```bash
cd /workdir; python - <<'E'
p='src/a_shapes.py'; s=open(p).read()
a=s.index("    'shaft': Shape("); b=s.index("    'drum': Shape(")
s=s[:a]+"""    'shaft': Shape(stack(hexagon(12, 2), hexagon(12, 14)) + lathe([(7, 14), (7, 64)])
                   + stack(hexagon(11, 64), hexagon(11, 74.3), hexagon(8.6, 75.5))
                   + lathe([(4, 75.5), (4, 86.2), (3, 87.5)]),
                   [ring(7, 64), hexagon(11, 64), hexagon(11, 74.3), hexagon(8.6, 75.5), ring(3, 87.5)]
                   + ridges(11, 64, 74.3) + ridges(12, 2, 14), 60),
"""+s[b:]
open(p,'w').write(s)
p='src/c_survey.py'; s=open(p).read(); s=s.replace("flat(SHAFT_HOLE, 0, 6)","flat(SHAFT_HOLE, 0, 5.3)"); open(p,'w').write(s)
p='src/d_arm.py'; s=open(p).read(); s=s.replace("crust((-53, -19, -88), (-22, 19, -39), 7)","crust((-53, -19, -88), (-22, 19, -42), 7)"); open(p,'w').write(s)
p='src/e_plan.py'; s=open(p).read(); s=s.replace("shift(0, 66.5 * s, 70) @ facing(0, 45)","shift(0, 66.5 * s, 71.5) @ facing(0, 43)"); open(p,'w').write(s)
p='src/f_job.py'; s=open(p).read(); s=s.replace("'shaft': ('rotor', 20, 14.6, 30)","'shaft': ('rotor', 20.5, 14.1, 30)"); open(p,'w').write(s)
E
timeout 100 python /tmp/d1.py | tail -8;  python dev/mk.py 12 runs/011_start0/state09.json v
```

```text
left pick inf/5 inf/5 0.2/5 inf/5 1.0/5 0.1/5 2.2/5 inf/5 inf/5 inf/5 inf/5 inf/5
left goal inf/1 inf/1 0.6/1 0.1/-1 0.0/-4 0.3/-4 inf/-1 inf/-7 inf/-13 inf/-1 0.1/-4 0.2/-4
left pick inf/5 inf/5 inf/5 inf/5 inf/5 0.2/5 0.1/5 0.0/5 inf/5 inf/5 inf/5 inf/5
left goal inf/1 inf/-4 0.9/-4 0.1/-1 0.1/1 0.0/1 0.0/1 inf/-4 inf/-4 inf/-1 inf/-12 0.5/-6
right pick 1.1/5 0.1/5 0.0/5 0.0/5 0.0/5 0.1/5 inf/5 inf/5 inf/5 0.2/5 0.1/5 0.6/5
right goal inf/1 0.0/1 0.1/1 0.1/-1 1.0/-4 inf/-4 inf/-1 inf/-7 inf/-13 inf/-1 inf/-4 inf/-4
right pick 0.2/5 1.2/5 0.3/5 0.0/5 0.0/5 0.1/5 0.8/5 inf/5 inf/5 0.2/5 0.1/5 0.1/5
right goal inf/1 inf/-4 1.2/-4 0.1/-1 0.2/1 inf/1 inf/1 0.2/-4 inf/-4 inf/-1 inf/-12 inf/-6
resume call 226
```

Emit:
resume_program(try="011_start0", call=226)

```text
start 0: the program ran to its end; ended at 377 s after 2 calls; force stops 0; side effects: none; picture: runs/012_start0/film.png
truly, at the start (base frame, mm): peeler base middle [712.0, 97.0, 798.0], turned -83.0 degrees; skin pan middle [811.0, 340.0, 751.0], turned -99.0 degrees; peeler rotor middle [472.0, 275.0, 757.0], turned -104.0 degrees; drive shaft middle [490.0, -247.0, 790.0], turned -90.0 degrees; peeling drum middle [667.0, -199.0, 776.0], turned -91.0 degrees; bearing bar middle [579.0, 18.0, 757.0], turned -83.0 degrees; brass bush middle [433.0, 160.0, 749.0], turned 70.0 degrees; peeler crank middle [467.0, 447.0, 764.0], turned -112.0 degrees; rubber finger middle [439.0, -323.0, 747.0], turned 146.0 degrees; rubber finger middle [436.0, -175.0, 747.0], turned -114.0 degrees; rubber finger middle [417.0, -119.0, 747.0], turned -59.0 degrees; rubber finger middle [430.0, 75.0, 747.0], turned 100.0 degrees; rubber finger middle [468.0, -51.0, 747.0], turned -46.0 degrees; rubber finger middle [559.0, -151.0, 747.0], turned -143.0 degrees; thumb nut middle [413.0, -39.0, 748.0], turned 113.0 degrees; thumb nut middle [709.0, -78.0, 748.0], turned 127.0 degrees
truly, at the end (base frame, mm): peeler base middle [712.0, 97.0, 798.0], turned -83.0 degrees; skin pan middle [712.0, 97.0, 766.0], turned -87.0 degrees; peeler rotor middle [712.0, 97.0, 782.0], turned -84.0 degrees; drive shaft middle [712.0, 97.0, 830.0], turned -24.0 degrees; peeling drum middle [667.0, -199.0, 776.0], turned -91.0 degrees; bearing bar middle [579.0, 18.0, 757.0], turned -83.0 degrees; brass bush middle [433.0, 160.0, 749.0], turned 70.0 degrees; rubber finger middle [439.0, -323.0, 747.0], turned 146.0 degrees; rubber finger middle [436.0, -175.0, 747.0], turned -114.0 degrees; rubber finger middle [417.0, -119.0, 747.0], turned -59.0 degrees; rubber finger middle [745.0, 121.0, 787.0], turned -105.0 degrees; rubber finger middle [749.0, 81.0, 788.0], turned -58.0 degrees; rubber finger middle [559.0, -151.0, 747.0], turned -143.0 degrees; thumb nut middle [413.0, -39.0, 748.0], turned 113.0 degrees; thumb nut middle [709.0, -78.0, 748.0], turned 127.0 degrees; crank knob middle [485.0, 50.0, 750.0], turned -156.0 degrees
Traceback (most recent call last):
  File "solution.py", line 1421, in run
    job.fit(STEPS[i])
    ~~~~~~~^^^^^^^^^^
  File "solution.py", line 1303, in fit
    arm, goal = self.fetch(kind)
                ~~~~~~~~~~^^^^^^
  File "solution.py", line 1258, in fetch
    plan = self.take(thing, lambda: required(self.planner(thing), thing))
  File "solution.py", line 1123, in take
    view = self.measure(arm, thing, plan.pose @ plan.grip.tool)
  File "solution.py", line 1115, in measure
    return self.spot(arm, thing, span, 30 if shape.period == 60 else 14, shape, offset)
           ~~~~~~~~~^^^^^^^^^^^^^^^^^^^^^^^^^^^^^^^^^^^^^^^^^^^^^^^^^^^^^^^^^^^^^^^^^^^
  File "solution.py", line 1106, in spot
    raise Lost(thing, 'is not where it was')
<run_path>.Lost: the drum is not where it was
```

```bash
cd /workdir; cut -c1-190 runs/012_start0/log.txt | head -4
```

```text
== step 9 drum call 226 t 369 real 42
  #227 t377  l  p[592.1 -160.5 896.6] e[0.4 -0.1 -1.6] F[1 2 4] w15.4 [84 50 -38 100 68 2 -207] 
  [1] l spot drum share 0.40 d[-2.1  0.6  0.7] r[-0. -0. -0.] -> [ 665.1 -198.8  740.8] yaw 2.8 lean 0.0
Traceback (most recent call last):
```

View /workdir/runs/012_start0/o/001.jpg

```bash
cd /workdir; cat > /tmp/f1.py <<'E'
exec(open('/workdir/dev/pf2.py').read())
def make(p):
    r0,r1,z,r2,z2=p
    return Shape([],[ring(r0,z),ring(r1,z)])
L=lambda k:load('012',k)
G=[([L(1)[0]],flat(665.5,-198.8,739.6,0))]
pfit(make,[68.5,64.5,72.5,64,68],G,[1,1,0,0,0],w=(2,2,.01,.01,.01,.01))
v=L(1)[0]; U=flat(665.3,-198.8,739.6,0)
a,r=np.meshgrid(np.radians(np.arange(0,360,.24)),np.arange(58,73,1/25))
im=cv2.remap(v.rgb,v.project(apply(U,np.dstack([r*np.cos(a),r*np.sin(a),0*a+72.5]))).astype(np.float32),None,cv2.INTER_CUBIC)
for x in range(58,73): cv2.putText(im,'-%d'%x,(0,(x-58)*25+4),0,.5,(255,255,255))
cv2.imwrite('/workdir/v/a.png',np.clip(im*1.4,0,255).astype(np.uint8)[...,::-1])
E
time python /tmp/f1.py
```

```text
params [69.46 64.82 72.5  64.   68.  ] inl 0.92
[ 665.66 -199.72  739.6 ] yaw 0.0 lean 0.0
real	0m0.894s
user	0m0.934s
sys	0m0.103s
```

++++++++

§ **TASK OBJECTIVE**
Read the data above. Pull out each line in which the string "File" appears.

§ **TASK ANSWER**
  File "solution.py", line 1421, in run
  File "solution.py", line 1303, in fit
  File "solution.py", line 1258, in fetch
  File "solution.py", line 1123, in take
  File "solution.py", line 1115, in measure
  File "solution.py", line 1106, in spot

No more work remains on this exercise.